On the other hand, and normally, it should be possible to repeat the digital signature verification process even years after its generation. Therefore, the electronic signature tools must be capable of preserving the properties of digital signatures over the course of time, in accordance with ETSI and IETF specifications. For details on how to manage the long-term validity of electronic signatures with TrustedX, see Non-Repudiation and Long-Term Digital Signatures (XAdES, CAdES and PAdES).
Implementation of the electronic signature verification process with TrustedX
Using TrustedX allows the application to completely delegate the logic of the signature verification process to a corporate trust service.
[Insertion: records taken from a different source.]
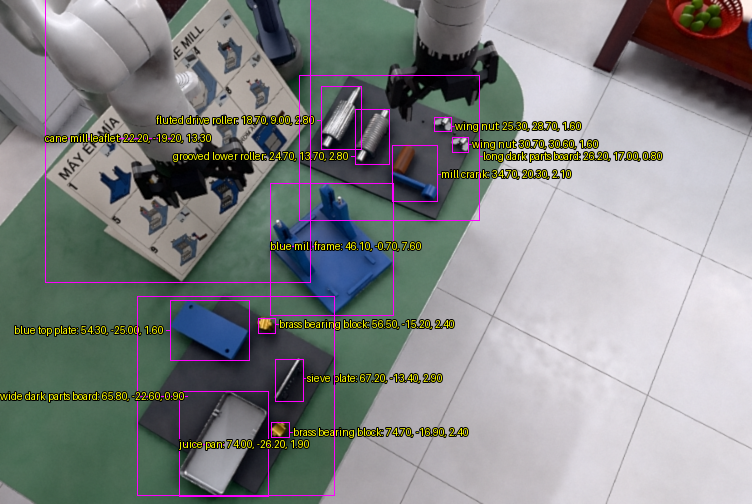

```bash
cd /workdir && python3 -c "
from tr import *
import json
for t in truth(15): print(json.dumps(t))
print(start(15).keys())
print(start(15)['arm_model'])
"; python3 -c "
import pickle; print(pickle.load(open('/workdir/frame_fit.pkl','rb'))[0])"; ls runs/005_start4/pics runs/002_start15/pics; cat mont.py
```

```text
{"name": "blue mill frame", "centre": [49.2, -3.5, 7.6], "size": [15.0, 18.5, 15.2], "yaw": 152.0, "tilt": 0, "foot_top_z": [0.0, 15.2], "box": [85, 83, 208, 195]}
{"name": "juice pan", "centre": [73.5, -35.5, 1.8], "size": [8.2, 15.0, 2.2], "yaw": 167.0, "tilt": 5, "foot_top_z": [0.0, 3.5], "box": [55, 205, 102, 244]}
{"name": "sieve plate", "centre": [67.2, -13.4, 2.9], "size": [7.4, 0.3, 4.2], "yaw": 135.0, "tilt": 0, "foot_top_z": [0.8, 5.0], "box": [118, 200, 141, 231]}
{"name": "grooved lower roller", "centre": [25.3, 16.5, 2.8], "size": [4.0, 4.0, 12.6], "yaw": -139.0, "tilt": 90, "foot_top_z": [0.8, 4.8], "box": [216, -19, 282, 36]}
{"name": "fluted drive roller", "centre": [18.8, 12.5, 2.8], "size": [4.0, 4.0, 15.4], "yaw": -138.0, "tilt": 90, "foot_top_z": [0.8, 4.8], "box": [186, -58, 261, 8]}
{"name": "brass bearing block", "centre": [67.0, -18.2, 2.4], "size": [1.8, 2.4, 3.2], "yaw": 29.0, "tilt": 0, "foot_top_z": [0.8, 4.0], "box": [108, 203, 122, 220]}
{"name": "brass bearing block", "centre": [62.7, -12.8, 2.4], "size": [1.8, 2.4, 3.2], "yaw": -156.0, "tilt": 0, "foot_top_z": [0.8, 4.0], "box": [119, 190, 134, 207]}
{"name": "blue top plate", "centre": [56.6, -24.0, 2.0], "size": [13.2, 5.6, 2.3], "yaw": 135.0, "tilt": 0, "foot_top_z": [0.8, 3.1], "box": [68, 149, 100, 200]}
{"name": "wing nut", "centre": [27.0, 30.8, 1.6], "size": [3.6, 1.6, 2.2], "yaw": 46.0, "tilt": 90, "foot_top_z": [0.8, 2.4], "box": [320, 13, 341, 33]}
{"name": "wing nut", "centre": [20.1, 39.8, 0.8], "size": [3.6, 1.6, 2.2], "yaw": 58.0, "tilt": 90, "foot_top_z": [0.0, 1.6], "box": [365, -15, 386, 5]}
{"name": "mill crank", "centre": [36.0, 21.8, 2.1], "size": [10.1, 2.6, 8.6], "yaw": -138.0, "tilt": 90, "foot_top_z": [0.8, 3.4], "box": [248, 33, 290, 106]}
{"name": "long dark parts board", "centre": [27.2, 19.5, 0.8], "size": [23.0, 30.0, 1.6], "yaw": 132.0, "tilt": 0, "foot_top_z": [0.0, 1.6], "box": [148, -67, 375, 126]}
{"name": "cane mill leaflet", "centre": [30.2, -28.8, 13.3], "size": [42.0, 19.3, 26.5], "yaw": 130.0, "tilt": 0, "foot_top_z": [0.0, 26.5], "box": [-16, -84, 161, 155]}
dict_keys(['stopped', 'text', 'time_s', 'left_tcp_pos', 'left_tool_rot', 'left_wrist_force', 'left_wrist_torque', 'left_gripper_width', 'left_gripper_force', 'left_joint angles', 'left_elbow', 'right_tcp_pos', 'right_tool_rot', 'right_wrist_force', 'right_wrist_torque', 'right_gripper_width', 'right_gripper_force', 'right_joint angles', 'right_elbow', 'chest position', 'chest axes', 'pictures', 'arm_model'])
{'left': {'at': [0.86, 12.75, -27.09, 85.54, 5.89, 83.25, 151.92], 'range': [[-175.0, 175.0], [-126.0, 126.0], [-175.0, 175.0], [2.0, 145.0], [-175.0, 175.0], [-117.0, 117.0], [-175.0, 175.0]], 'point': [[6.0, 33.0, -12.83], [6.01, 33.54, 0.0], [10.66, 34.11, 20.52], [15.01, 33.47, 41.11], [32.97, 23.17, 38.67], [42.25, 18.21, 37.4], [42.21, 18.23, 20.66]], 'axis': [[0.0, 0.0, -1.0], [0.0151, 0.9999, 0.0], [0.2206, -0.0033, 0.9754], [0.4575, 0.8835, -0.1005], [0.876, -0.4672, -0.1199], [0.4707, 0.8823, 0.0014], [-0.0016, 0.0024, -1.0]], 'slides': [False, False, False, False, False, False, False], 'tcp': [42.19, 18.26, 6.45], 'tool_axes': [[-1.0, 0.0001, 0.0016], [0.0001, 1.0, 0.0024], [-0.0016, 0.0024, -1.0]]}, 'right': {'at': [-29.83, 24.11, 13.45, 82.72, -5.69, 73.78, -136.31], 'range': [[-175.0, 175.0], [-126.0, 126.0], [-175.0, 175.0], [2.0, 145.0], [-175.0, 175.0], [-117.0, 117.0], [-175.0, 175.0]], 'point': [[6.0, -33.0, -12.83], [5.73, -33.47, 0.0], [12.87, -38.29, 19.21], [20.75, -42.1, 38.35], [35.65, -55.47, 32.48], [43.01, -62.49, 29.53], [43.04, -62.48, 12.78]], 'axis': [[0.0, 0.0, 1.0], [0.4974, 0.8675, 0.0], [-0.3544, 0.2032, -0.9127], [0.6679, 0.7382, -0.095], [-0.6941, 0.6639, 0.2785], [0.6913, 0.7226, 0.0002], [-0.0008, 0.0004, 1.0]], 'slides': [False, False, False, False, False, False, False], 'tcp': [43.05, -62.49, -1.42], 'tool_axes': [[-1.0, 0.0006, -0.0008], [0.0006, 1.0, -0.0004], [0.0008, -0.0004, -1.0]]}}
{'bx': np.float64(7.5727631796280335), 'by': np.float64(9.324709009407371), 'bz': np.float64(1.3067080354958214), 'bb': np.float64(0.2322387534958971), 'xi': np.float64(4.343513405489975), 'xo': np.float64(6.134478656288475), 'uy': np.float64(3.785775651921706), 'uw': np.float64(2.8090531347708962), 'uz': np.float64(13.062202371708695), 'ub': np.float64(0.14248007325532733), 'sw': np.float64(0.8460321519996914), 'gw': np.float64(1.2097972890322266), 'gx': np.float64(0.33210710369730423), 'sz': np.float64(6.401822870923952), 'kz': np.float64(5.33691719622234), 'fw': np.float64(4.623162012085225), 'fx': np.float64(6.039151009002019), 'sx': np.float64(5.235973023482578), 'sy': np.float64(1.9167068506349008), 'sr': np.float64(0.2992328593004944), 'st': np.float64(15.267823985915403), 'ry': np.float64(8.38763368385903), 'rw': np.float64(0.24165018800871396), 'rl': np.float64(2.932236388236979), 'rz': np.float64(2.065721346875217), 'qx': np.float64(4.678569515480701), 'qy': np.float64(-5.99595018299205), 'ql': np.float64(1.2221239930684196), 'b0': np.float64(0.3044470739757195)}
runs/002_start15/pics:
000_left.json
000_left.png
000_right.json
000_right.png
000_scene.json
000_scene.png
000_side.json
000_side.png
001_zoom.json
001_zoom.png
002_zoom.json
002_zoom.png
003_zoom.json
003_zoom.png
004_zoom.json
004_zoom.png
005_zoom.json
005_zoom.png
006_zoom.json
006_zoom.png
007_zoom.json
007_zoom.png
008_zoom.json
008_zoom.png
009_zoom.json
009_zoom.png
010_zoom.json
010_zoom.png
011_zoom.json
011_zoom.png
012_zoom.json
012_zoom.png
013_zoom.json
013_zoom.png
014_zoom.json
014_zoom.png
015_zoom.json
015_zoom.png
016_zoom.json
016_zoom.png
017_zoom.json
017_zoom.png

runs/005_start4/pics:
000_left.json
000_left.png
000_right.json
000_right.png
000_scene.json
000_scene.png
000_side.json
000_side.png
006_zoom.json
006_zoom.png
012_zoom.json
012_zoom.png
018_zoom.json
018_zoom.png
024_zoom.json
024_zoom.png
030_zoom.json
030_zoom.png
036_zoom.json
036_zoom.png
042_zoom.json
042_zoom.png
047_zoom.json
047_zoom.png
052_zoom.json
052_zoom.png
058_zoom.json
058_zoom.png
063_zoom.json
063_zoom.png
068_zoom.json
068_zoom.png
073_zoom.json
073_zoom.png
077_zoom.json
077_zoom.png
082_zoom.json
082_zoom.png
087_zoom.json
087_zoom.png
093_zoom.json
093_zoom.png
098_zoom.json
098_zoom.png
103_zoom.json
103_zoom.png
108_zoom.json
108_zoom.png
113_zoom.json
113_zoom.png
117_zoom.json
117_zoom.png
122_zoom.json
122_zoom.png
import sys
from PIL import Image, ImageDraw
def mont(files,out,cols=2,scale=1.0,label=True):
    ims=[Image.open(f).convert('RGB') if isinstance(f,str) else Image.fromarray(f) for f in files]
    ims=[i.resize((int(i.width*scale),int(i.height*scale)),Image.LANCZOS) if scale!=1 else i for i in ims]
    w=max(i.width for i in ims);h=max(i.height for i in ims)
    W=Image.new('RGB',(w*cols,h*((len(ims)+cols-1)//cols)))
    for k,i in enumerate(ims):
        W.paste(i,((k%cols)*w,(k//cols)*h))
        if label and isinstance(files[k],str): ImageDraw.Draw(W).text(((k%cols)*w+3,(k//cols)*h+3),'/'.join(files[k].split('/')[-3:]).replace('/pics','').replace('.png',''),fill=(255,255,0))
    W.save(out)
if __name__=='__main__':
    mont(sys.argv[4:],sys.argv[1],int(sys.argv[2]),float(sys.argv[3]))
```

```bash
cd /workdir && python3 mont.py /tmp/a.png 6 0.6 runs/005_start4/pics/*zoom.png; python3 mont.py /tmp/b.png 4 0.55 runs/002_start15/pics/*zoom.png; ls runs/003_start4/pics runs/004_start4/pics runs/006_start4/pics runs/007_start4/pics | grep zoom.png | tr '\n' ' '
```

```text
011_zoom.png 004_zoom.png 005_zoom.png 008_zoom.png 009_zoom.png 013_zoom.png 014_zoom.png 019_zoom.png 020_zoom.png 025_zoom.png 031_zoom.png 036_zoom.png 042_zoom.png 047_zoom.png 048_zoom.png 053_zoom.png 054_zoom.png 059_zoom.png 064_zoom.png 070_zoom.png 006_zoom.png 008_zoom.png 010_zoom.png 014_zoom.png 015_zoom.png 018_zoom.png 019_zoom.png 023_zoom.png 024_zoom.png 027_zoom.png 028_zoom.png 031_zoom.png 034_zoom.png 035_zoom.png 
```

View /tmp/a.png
In this way, TrustedX will manage the signature policies and the trust of the trusted third parties (TTP), in addition to providing a unique audit system.
Where the application is concerned, verifying an electronic signature will consist in, sending the documents to be verified, to TrustedX, in order to obtain a validity declaration (valid, invalid, incomplete) and a level of trust for the electronic signature. The PKCS#7/CMS, PDF digital signature, S/MIME, CAdES, XAdES, PAdES or WS-Security electronic signature formats can be used in documents.
If only the validation of a digital certificate is required, the procedure is the same.
As we have already mentioned, TrustedX acts as a trust provider, allowing, therefore, the centralization and application of signing policies at corporate level. For example, trusting a set of CAs, TSAs or certain electronic signature cryptographic algorithms, determining the level of trust for these, and determining how to validate the digital certificate are not decisions that will be made by the application. These are deemed coporate decisions, and, are managed, therefore, by TrustedX.
In this sense, TrustedX provides applications with a uniform trust report on an electronic signature regardless of its format and adapted to the policies that have been corporately established. This notably improves the corporation’s trust management, since it is centralised in TrustedX rather than individually in multiple applications.
TrustedX services are provided as Web services and are accessed via SOAP/WS, REST/WS, or via the TrustedX Java API. To learn about the different integration architectures of TrustedX, consult the howto “TrustedX Integration Architectures”.
Next, you will see an example of a PKCS#7/CMS electronic signature verification request, using the OASIS DSS standard, where the documents to be verified are included in the <VerifyRequest> element:
<dss:VerifyRequest Profile="urn:safelayer:tws:dss:1.0:profiles:cmspkcs7sig:1.0:verify" Attributes>
The response from TrustedX will be an XML document, indicating the results of the electronic signature verification. This document also contains the signer information (for example: name, department, role, etc....) and may include full data on the digital certificates, as well as time-stamps and the CRL/OCSP responses used. Once the electronic signature has been verified, TrustedX can also return the electronic signature, updated with the time-stamp and the electronic evidence on the status of the digital certificates, in accordance with the ES-T, ES-C and ES-A formats defined in CAdES.
In the response information of the electronic signature verification, TrustedX includes a specific diagnosis on the level of trust of the electronic signature as determined by the system. This diagnosis is expressed in a decimal value 0 (low trust), 1 (medium trust), 2 (trustworthy) or 3 (highly trustworthy), and in a textual value called trust label (for instance DNIe, FNMT Class2, Verisign Class3, etc.). Thus, applications can ignore any indication of complexity associated with the electronic signature’s trust (electronic signature formats, certificates, CRLs, etc.) and simply and exclusively focus on a decimal value and text string.